家に上がっても顔を赤くしてるだけで鼻血を垂らしたりとかはなかった。
「さて、菜々にはギターをやって貰おう」
「ふぇ? ……ふぇ?」
防音部屋へと直行し、俺が使っているのとは別のギターをウサミンに手渡す。
戸惑っているようだが、それは俺が名前で呼んだからか、ギターを渡したからか。
どっちもか。
「菜々に拒否権などない。君はいま、我らのバンドに入ったのだ。……詳しい説明はちっひーたちがよろしく」
心と同じように後は任せ、俺はリビングで碧からお菓子をいただく。
「また、メンバー増やすの?」
「さすがにこれ以上は増やさないよ」
「お菓子は持っていかなくて大丈夫かな?」
「そのうちコッチくるから、その時お願い」
「うん、分かった」
それにしても、碧のお菓子はいつ食べても美味い。
お菓子だけでなく、料理も美味い。
これはお店開くしかないだろう。
…………。
そしたら俺の取り分減りそうだから、お店はまだ先かな。
冬休み開けたが、すぐに春休みだ。
高校二年生になるが、進路とか決めないといけないのか。
今年度は学園祭でお披露目できなかったから、二年生のときは絶対やる。
ウサミンをそれまでに仕上げなければ。
高校卒業したらどうしようか。
大学に行くのも俺としてはありなんだが、母さんが許すか微妙なとこだ。
ウサミンと心も卒業してるし、テレビに出るかなぁ……。
でも、勝手なイメージだが面倒そうなんだよなぁ……。
皆は今後どうしていくんだろう。
ウサミンは今年卒業だし。
そのうちどこかで聞いてみるかな。
説明が長引いたのか、一時間が過ぎてからやってきた。
そんなに長く説明することなんてあったかな……?
「それで、どうするん?」
「菜々としては顔だしてやっていきたいかなと」
「んー、そしたらなぁ……今まで隠してきた意味がなくなるし」
「顔出しってそんな大事なのですか?」
「外歩いても面倒なだけだと思うが」
今更、顔を出すことに意味があるとは思えない。
むしろ面倒なことになるだろう。
後は男ってことで人気になっても意味はない。
だったらこのままでいいじゃないか。
ゆっくりと説明していけば、ウサミンも分かってくれたようだ。
……ってか、説明終わってなかったやん。
「顔出ししてなくても金は入るんだし」
再生数に応じて金が入ってきてたんだが、今まで分配することもなくずっと貯めている。
そこそこあるのだが、誰も分けようなどと口にしていない。
結婚すれば一緒なのだし、分ける意味がないのだとか。
「別にバンドのことバラさなければ、他で何やってもいいよ」
「バラすの、ダメなんですよね」
「だって、それで入っても実力じゃないし。

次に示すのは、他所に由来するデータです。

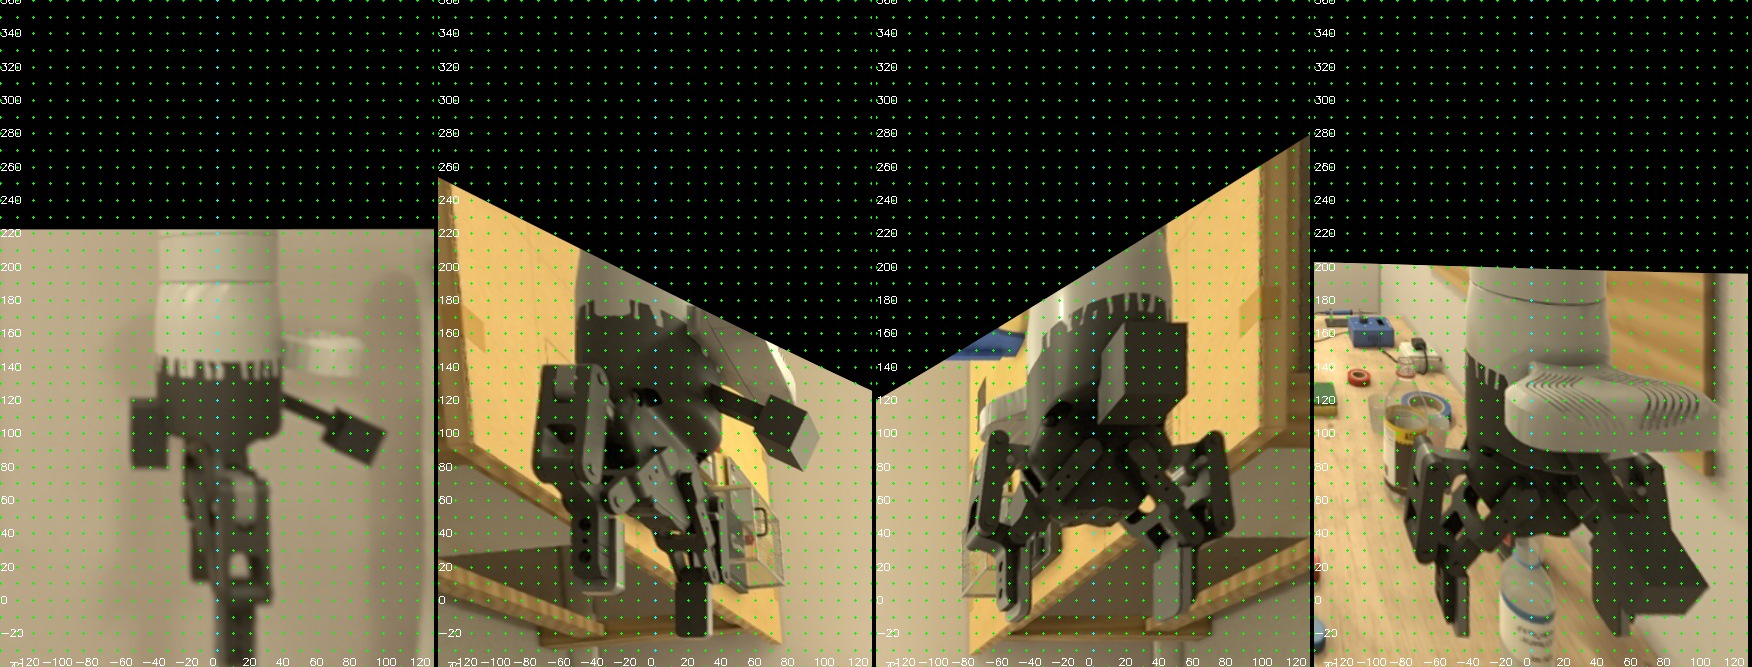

それで評価されていいんなら構わないけど」
「そうですよね……」
バンドには入ってくれるそうだが、アイドルをどうするか悩んでいるらしい。
悩むってことは諦めきれていないってことじゃろ。
「まあ、菜々も俺らに慣れたらなんとかなるさ」
「ふぇ? どういう意味です?」
「取り敢えず、私たちは勝ち組ってことだ☆」
それでも意味が伝わってないのか、首を傾げている。
大丈夫。すぐに理解できるから。
ウサミンを俺の部屋に連れ込み、美味しくいただくつもりだったが。
逆に美味しくいただかれた。
ウサギの性欲って、凄まじい。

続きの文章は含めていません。